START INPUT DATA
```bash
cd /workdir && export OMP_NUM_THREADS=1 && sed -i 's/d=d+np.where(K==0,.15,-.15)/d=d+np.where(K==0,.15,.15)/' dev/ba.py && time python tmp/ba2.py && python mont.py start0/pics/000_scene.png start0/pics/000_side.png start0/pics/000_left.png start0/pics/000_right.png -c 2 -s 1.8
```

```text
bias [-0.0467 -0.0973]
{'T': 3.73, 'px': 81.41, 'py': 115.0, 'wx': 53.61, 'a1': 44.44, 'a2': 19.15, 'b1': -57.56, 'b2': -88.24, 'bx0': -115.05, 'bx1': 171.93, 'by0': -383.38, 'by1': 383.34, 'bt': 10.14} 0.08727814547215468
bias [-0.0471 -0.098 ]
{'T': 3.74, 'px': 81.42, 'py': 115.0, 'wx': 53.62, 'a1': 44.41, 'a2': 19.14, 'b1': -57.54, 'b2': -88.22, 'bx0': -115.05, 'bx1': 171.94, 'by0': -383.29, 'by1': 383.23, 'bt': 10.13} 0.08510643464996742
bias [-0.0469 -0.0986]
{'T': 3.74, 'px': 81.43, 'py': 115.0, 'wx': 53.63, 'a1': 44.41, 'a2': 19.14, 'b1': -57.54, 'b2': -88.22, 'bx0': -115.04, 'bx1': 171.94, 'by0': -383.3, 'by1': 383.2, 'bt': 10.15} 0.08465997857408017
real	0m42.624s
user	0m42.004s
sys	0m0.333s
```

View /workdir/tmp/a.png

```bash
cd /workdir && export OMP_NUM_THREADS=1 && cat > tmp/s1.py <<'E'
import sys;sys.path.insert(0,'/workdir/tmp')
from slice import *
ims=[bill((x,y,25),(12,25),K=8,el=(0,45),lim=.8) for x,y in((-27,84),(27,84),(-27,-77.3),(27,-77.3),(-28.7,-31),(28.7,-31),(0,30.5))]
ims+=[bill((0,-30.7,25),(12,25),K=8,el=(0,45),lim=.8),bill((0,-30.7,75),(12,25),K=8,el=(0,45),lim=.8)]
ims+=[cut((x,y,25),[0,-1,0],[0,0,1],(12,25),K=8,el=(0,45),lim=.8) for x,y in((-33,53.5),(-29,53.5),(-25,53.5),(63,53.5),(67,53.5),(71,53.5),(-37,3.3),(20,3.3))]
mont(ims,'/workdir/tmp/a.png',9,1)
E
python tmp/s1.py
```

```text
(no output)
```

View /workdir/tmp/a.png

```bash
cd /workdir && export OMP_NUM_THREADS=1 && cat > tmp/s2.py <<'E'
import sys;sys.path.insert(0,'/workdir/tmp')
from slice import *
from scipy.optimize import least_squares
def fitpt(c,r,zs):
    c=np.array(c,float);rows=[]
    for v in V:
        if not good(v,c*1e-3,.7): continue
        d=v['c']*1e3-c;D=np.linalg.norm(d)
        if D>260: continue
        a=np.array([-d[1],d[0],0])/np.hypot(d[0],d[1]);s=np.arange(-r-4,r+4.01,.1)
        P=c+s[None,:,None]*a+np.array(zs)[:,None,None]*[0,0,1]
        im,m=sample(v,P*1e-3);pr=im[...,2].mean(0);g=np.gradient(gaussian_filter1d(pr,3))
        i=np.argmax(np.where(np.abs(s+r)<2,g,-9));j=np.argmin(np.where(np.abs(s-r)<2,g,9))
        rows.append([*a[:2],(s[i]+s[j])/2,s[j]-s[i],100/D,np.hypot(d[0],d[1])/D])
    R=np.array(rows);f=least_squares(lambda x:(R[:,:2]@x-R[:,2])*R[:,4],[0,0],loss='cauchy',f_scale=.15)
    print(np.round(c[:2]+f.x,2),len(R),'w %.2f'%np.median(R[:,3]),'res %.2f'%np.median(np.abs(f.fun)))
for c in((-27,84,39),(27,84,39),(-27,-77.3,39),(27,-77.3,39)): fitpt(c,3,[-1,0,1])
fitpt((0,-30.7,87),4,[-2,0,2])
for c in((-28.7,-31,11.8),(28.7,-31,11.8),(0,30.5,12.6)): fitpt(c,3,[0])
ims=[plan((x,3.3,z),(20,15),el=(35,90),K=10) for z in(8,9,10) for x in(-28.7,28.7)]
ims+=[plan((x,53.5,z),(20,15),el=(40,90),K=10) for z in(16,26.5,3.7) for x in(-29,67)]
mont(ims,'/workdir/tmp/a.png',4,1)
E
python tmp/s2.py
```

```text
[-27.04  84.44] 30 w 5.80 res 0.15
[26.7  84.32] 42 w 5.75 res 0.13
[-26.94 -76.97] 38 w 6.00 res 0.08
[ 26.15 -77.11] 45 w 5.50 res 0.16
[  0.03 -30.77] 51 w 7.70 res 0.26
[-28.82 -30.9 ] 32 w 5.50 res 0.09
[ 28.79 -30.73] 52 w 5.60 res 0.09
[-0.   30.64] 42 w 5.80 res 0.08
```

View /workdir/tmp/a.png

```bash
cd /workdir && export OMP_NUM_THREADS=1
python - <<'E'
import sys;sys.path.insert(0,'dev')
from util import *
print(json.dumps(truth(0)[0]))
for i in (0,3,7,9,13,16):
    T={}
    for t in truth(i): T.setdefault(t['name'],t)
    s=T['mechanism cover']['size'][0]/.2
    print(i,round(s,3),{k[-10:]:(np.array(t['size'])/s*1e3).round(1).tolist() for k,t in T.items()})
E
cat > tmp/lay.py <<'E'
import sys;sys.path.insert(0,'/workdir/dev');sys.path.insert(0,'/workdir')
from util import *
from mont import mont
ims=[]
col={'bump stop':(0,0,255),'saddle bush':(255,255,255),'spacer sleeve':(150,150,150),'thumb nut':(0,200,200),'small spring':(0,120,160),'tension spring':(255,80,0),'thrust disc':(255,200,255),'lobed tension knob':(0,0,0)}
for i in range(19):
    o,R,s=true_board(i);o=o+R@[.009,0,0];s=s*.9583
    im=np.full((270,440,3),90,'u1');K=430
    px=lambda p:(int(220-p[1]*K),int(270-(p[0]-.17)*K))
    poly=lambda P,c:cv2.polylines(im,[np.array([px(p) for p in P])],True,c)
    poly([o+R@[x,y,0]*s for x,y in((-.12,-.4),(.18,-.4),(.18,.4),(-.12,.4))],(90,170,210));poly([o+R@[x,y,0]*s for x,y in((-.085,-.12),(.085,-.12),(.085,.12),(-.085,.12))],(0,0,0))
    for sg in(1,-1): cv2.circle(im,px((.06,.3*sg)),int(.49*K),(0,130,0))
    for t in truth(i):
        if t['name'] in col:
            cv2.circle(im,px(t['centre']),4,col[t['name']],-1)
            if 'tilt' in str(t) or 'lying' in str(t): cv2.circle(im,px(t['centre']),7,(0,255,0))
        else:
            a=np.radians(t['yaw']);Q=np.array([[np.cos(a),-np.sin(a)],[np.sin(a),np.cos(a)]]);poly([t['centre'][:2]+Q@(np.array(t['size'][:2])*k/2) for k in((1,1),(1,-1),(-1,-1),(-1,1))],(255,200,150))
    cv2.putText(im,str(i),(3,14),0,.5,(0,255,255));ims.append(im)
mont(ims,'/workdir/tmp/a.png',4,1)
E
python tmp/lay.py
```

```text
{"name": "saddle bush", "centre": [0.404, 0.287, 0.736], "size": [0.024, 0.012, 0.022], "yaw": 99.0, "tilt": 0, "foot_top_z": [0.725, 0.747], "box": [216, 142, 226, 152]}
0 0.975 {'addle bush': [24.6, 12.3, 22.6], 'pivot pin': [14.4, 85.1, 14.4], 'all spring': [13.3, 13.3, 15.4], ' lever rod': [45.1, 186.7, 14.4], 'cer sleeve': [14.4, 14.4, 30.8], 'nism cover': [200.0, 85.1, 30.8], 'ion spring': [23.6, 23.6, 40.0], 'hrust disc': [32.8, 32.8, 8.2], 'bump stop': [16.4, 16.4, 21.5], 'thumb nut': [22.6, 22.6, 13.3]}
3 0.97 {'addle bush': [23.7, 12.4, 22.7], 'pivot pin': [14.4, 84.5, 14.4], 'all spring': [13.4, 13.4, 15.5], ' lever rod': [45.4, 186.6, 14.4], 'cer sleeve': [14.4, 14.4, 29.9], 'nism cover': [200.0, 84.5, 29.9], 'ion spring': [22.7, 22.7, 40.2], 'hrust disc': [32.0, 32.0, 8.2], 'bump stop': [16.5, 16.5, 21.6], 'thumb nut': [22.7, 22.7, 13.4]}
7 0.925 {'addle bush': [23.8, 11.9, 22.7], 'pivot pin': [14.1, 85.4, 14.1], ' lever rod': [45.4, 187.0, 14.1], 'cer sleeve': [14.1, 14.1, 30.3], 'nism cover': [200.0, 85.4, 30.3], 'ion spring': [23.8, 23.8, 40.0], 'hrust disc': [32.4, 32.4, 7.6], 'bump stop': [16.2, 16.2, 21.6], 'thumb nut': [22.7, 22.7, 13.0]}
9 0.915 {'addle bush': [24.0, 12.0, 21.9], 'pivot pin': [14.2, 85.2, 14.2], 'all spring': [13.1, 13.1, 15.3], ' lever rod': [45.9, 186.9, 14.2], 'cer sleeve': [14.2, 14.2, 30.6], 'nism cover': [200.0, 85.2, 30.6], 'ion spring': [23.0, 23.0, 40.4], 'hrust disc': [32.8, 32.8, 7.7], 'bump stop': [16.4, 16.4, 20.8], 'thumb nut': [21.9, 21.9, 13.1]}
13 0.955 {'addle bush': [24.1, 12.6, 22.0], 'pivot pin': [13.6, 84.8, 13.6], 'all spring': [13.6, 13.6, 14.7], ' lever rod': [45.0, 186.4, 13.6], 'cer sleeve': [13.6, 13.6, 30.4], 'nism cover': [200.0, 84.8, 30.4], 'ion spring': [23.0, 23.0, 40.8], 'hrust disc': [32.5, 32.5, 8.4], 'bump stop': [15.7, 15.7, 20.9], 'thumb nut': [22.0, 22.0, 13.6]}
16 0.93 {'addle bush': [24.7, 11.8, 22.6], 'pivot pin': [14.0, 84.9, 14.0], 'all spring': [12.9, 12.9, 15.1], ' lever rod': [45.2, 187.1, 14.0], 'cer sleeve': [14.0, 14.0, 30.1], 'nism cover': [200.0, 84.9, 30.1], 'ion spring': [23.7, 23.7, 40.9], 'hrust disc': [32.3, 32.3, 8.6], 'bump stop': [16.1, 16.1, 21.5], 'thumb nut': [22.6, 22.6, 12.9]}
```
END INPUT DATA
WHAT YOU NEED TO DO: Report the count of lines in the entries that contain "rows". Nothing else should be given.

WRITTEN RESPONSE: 3